Затем мне велели подняться на странное кресло, у которого были подставки для ног по обе стороны от сиденья. Я была такой маленькой, что ноги едва доставали до этих странных железных штук. Наверное, доктор решил поиграть в индейцев, потому что привязал меня за щиколотки к этим подставкам. Я вспомнила книжку, которую мне дядя читал вслух, про одного белого, которому пришлось жить среди индейцев. И он видел, как местные жители для забавы привязывали белых к брюху лошади и пускали ее вскачь. Наверное, врач решил, что это кресло похоже на лошадь. Он набросил мне на живот легкое покрывало, и это оказалось очень кстати, поскольку в кабинете было прохладно.
– Расслабься, закрой глаза и представь, что ты лежишь на солнышке на берегу озера или на полке в теплой сауне, – произнес он медовым голосом, но я была настороже.
Наверное, он пытается усыпить мое внимание, чтобы сделать мне укол сыворотки правды. Я заметила в руках у доктора такую же странную металлическую штуку, которую в меня пытались засунуть в школе, и снова завизжала и задергалась, пытаясь освободить ноги, но они были крепко привязаны к подставкам. Я больше не хотела играть в индейцев. Пиркка молча сидела в углу, глядя на меня. Доктор не пригласил ее играть с нами.
– Хилья, пожалуйста, перестань шуметь. Если ты не успокоишься, мне придется привязать руки тоже. И сделать укол успокоительного лекарства.
Я сразу сообразила, что он собирается вколоть мне сыворотку правды, и пообещала вести себя хорошо.
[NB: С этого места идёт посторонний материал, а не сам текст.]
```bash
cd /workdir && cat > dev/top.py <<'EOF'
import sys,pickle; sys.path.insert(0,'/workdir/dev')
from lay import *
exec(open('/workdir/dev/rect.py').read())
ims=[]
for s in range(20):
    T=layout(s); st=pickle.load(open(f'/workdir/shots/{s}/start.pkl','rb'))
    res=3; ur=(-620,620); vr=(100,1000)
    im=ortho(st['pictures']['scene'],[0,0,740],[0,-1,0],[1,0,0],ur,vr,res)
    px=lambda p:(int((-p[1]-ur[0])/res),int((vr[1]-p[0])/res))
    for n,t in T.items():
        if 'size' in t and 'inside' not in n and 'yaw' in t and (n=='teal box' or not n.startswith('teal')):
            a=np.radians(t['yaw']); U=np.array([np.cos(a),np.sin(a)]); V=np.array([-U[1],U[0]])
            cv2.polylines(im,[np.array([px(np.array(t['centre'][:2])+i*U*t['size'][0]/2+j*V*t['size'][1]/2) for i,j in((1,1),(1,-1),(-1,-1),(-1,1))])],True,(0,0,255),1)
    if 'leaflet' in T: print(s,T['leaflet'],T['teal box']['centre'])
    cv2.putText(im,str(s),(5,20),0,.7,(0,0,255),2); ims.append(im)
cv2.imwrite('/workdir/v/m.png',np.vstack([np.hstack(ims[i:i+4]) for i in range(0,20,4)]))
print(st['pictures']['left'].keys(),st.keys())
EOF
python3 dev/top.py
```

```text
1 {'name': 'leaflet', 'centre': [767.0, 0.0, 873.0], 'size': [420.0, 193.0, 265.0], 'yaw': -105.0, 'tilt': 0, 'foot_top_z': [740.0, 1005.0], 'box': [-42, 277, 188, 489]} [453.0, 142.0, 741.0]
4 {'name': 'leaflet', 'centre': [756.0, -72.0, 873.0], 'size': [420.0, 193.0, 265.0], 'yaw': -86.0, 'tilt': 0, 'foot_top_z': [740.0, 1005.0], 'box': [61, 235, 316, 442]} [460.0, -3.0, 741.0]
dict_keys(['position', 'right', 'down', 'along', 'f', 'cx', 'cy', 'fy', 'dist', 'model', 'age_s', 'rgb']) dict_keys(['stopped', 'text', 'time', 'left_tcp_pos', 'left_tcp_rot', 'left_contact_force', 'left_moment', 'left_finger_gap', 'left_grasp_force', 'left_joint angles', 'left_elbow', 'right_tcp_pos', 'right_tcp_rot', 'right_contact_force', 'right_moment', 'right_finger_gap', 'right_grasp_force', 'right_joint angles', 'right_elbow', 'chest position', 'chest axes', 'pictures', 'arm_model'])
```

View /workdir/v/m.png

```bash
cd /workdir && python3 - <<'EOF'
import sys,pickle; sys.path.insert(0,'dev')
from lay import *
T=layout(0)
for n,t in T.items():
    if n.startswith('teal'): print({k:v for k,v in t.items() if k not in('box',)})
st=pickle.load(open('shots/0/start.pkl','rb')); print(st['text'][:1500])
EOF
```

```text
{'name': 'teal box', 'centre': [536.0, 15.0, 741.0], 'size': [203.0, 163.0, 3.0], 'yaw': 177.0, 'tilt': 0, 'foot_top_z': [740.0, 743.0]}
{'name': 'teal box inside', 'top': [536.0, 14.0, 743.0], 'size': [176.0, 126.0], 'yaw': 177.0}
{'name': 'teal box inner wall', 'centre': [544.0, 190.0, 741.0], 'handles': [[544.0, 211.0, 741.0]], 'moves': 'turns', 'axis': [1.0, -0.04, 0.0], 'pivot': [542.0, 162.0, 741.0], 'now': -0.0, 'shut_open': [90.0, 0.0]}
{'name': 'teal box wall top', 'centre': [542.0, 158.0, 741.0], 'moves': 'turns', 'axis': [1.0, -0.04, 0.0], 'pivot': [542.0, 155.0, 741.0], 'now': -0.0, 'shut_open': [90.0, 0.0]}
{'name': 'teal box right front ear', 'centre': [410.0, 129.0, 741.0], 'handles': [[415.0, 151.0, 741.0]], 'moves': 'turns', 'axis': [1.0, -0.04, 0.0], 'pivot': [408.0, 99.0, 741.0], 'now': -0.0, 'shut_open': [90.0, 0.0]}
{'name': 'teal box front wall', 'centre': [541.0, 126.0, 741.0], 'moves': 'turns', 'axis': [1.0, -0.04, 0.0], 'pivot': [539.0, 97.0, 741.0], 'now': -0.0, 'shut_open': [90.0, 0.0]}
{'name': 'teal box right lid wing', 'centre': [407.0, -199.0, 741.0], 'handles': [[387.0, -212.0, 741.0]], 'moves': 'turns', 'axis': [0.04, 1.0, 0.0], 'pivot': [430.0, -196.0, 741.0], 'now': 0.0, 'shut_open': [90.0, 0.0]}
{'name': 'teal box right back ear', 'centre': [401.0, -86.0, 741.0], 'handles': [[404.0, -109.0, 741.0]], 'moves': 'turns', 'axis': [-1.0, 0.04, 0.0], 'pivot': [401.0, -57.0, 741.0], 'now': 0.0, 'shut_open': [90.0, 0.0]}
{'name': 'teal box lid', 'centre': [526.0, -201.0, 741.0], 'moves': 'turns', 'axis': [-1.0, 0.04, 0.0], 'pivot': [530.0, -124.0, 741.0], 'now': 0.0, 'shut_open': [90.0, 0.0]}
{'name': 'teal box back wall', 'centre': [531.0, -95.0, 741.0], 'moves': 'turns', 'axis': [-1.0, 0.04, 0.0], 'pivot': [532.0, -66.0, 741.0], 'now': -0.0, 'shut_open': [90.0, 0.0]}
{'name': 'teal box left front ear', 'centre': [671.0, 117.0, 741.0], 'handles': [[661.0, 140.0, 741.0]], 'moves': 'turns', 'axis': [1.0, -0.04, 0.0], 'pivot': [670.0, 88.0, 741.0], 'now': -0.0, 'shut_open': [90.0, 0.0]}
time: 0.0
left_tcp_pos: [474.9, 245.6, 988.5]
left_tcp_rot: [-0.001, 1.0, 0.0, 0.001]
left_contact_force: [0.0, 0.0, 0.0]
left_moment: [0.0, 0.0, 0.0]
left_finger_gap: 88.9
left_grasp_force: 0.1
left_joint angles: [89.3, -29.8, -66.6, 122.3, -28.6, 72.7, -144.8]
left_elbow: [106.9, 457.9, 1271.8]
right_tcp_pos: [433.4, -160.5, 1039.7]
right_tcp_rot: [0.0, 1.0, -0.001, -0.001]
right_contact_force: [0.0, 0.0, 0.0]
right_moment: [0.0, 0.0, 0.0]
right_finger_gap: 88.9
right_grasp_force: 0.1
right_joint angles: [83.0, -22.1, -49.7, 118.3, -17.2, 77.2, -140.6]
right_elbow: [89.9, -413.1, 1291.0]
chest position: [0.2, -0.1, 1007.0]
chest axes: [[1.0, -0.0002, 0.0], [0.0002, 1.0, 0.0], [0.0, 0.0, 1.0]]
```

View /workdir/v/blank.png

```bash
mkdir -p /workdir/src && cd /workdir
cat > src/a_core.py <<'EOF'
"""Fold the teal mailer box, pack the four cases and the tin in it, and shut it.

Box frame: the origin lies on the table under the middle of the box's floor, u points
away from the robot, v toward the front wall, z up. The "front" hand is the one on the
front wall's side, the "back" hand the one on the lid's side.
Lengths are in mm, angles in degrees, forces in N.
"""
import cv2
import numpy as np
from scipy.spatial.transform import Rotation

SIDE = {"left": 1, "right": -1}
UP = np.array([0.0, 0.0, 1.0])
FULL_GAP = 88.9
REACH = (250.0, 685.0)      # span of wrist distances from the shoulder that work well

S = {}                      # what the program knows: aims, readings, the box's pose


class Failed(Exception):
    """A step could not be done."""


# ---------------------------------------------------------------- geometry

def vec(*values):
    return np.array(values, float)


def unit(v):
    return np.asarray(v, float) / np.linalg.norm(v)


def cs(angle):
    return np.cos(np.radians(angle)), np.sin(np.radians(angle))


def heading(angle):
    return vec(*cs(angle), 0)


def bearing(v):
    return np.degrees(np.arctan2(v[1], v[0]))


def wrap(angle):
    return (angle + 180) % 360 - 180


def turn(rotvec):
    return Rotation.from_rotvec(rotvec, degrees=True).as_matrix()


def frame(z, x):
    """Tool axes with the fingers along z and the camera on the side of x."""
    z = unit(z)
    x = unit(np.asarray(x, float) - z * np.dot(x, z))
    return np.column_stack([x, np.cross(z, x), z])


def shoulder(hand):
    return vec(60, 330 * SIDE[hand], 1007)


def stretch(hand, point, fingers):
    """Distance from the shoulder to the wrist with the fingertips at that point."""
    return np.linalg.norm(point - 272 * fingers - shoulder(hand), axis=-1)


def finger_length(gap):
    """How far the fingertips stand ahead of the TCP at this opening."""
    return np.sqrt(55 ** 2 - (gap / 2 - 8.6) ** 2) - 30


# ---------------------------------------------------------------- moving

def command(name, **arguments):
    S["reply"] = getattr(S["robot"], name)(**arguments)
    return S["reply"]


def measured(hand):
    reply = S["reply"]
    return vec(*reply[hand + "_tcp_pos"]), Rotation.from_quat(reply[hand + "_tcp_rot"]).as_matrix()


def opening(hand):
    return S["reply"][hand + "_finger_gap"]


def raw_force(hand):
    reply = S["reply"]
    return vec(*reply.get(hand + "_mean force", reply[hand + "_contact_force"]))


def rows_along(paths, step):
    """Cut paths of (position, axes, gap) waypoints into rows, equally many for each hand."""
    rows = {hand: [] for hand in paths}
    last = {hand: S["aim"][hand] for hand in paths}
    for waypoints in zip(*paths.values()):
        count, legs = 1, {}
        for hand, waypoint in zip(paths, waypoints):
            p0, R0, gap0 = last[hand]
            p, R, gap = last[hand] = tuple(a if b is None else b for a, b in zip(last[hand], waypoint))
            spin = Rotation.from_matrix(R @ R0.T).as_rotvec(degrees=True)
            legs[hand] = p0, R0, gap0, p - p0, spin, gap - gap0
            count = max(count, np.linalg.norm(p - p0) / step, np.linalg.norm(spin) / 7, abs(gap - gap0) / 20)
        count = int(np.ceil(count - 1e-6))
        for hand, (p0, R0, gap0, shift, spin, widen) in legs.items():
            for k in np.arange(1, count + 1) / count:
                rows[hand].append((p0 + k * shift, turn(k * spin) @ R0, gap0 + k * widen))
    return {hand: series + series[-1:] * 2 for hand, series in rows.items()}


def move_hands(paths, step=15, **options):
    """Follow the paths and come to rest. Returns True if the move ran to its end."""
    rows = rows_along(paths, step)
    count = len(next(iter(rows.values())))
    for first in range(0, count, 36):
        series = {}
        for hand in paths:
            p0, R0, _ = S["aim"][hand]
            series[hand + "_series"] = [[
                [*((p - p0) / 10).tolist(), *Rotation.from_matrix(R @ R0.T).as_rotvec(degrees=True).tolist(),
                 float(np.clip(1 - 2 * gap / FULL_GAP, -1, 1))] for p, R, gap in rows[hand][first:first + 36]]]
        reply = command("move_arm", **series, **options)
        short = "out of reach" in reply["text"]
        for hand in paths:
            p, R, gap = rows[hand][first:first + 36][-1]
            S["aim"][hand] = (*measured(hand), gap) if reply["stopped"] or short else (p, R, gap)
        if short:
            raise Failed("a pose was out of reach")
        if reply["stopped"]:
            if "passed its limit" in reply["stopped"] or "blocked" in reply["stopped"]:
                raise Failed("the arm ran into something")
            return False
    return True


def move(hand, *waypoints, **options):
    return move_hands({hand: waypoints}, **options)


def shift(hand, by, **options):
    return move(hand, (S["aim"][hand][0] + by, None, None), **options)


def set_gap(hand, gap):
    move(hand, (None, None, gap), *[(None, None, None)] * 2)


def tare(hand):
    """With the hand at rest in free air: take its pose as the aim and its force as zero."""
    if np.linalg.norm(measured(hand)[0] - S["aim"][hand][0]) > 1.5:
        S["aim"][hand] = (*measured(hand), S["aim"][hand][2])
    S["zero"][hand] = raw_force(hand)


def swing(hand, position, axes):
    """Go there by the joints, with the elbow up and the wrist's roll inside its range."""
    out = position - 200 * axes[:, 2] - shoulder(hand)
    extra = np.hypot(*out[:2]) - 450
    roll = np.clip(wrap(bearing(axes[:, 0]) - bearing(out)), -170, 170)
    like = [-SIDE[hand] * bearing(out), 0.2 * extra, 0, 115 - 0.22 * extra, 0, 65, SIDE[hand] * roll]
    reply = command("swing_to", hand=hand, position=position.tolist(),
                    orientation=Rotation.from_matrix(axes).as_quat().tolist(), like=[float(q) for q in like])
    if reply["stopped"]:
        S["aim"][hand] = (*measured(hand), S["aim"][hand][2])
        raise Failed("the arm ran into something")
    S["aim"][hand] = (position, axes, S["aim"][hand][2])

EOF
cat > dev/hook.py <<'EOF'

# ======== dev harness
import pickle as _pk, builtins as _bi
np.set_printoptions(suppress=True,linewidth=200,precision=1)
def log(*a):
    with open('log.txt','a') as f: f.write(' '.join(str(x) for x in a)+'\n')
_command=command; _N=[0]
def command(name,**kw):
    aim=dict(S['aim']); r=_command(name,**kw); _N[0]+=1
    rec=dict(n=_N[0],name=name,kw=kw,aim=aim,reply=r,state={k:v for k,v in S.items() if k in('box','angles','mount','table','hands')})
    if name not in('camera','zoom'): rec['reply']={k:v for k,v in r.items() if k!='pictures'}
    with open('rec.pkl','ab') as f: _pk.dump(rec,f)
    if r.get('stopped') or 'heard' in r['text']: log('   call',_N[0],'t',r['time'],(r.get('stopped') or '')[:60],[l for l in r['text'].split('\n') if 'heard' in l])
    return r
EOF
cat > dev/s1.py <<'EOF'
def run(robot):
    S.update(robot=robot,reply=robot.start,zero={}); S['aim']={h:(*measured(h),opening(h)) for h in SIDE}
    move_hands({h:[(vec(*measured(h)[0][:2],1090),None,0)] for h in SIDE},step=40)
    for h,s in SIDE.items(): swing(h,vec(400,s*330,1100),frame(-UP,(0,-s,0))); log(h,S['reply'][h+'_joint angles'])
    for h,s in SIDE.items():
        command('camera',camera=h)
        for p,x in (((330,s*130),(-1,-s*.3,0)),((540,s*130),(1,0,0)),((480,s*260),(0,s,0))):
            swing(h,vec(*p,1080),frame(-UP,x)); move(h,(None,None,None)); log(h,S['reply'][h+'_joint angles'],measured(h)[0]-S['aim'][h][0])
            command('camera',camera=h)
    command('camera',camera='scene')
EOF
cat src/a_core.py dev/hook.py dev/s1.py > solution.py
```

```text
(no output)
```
Он сунул внутрь меня эту металлическую штуку с зеркальцем на конце, но на этот раз она была не такой холодной и противной, как тогда в школе.
– Умница девочка, – сказал мне врач таким же тоном, каким сосед Хаккарайнен обращался к лошади, положив ей на спину седло.
Он вытащил эту штуковину и тут же засунул в меня что‑то теплое и резиновое, кажется руку в специальной перчатке. Но мне уже было все равно. Я ничего им не рассказала, я не выдала Фриду!
Наконец врач освободил мои ноги и попросил перевернуться на живот. Я с опаской послушалась: в таком положении я не видела его рук. Он осторожно потрогал мне попу, потом натянул на нее одеяло и спросил:
– Ну и как тебе живется с дядей Яри? Хорошо?
– Очень хорошо!
– И у вас есть общая тайна? Она касается того, что у дяди в трусах?
– Нет! Разве бывают такие идиотские тайны? – Я даже расстроилась, что доктор оказался совсем дураком.
– А он не делает с тобой ничего плохого?
– Нет! У меня самый лучший на свете дядя! – От возмущения я даже привстала с кресла, прикрываясь одеялом. – Да сделайте мне хоть сто уколов этой сыворотки, я вам все равно ничего не скажу! Наша тайна вас не касается!
Я страшно разозлилась от этих глупых разговоров. О таких вещах шептались только глупые мальчишки на перемене, зачем доктор принялся обсуждать со мной всякую ерунду?
– Я всегда говорила, что Яри Илвескеро прекрасно заботится о своей племяннице, – подала голос Пиркка из угла. – Разумеется, я бы заметила, если бы что‑то было не так.
– Да, вы правы. – Доктор вздохнул. – С девочкой все в порядке. – И повернулся ко мне: – Одевайся, я попрошу принести тебе мороженое. Ты какое любишь?
– Ванильное, – радостно ответила я.
У нас дома не было морозильной камеры, поэтому дядя редко баловал меня этим лакомством. Врач и Пиркка вышли, и я, одевшись, снова начала представлять, будто попала в плен к индейцам.
Вскоре вернулась медсестра, принесла мне мороженого и лимонада. Я вытащила из рюкзака книжку, ибо, несмотря на замечания взрослых, обожала читать за едой. Тут снова раздался стук в дверь, и в кабинет вошла учительница. У нее был встревоженный вид: глаза покраснели, губная помада размазана.